The Definitive Guide to Acing Your ScheduleSeptember 14th, 2009 · 23 comments
In the summer of 2000, a Dartmouth economist named Bruce Sacerdote published a paper titled Peer Effects in Randomly Assigned Roommates. His premise was interesting: Incoming students at Dartmouth are assigned to rooms at random. He knew, therefore, that when two roommates first arrive on campus, their behavior should have no more in common than any other pair of students.
Sacerdote’s insight was to wait until the end of the year and then look for traits that roommates had become more likely to share than random pairs. The idea was that these shared traits would be due to the roommates’ influence on each others’ behavior.
Sacerdote found that for some behaviors, such as major choice, roommates didn’t affect each other. But for one trait in particular, GPA, they had a lot in common. He attributed this finding to a simple idea: students’ study habits are heavily influenced by their peers.
It’s important that you recognize this reality, because these peer influences shape more than you might imagine about your own habits. Like a pair of behavioral blinders, carefully slipped into place without you noticing, peer influence may have prevented you from seeing a variety of radical strategies that could greatly simplify your student life.

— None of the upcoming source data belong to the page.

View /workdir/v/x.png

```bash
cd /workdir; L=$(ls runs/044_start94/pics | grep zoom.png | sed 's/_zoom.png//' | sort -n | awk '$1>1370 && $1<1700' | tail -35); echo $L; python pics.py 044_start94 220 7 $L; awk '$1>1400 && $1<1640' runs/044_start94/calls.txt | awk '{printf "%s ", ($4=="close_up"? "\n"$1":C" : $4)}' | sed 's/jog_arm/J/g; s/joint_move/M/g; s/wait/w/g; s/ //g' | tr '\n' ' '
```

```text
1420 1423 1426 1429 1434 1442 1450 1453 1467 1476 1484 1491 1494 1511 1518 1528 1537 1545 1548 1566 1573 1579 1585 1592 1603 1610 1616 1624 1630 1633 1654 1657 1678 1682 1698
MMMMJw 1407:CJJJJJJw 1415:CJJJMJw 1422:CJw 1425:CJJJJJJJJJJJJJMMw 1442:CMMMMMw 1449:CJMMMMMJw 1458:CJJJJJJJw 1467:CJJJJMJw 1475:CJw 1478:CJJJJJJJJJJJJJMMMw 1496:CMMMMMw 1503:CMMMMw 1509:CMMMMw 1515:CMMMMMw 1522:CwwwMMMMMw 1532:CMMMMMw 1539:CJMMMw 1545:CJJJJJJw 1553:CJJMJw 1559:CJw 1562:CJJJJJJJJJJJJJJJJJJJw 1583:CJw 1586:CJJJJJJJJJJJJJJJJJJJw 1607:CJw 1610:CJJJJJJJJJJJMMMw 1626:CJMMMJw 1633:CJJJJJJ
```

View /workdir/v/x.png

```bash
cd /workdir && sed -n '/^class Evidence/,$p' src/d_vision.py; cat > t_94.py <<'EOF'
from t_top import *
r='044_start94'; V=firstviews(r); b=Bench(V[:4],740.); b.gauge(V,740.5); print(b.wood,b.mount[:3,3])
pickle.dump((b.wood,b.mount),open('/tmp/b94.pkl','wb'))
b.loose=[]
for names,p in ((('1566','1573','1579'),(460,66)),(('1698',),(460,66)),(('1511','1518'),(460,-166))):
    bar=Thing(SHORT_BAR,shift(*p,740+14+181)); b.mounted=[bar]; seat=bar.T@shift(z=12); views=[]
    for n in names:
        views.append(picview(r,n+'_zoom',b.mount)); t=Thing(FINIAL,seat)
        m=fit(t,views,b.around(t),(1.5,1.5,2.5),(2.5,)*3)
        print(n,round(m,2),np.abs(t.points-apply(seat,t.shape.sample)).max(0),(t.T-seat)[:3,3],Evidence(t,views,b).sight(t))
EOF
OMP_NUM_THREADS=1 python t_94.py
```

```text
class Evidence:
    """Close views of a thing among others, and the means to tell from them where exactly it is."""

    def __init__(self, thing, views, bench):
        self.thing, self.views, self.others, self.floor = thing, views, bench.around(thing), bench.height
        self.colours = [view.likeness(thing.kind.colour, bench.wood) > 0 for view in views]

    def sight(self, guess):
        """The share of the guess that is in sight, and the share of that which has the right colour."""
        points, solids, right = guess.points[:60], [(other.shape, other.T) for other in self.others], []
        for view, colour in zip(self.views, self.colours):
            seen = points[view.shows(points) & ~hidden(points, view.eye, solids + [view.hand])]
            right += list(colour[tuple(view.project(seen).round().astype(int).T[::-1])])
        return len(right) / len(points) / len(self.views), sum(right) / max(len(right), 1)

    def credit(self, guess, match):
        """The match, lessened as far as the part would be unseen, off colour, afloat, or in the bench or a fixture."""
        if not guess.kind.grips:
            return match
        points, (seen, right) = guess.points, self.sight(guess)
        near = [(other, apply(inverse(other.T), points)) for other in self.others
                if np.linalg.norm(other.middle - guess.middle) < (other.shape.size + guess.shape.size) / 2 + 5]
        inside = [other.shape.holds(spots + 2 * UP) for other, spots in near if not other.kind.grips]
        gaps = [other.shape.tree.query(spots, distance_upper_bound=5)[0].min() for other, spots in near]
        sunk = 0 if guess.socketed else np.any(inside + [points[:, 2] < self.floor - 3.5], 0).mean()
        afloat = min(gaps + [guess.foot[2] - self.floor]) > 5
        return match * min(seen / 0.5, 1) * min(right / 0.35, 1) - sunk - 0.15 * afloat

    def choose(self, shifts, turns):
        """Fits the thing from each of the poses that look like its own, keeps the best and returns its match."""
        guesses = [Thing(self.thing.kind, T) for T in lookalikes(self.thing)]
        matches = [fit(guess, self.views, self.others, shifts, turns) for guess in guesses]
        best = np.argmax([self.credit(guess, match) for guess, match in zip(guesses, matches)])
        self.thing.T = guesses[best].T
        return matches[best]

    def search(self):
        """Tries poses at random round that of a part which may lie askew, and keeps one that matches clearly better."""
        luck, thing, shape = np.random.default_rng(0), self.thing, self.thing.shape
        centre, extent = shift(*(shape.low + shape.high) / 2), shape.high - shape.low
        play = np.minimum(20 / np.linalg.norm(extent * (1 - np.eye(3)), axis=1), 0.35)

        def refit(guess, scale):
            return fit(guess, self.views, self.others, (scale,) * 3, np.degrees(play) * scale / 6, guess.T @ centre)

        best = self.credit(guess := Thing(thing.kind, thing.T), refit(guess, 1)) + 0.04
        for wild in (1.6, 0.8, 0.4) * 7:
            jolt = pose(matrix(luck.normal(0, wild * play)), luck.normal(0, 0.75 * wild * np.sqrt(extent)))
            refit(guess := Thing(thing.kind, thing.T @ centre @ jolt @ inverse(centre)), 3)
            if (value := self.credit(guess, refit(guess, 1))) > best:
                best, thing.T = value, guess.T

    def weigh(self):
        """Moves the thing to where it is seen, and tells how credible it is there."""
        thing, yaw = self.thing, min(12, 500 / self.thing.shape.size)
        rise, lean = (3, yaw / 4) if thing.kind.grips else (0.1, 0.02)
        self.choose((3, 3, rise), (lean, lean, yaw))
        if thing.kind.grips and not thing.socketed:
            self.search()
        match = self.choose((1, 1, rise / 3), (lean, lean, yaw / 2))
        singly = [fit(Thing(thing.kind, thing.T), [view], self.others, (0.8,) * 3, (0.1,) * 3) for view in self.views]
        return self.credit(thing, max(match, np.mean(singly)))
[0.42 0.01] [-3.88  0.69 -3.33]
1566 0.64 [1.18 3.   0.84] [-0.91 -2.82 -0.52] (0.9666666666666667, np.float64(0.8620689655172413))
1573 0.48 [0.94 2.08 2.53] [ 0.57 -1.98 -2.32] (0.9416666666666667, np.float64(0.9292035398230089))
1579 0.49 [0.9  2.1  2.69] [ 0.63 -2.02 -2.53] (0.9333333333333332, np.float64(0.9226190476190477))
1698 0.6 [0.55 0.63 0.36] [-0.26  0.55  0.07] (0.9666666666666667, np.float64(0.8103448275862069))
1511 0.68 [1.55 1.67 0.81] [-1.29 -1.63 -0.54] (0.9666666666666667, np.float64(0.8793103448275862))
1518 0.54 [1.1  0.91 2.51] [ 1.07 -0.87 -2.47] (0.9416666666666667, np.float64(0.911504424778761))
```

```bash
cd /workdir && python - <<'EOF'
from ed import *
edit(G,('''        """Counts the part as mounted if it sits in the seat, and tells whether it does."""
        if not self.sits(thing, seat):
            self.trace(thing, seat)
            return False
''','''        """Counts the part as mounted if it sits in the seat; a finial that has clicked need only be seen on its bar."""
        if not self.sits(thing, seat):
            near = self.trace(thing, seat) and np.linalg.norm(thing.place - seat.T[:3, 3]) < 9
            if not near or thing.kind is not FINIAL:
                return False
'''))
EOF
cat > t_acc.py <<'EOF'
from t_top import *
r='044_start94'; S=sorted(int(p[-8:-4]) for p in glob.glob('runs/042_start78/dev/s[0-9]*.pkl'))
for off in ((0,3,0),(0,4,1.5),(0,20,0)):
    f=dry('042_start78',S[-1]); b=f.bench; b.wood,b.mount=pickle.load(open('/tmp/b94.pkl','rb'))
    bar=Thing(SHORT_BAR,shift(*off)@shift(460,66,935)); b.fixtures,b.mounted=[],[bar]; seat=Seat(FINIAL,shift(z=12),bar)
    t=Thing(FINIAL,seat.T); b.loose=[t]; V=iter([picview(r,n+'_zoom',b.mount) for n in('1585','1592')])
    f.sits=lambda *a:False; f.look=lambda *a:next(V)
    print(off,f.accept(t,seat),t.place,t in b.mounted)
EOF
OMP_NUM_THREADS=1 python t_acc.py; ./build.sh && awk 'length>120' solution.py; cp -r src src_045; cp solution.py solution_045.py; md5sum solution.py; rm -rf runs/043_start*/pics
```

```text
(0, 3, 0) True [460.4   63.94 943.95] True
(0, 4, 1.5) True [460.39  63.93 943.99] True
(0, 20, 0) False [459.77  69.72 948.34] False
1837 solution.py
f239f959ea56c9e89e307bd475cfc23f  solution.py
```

In this post, I want to describe one such strategy…
The Definitive Guide to Acing Your Schedule
Studying for a class starts out as a crap-shoot. Until your first exam (and, more importantly, your first post-exam post-mortem) you have to take a random stab on how best to prepare.
Or do you?
One of the “laws” that emerges from peer-influenced study habit formation is that you must attack each course by yourself. Sure, you can bitch with other students in the same class, and maybe perform the occasional group study session, but in the end, it’s you alone battling the mysterious forces of your professor and his capricious whims.
Here’s the thing, it doesn’t have to be this way. Consider the following simple strategy for improving your performance in given course:
- Setup a separate chat with your professor, your TA, and a student who took the same course in a previous semester.
- In each chat session, ask the same question:
If you were to write an advice guide about doing incredibly well in this class, what would the chapters be?
It takes around an hour to complete this exercise. But it’s results are near magical. Gone is the guesswork about notetaking, reading, and how best to review. In its place is specific advice that is tuned to the specific challenge you face. You’d have to be a real slacker not to do well with this treasure map in hand.
Yet almost no student does this…
With this in mind, I hope the advice in this post serves two purposes. First, it’s a great way to do better as a student; so try it. Second, and perhaps more important, it can act as a gateway that helps you move beyond the blinders of peer influence, and start seeking your own approach to mastering the college experience.
The most effective strategies for improving your student life are often also the simplest. You just need the ability to see them.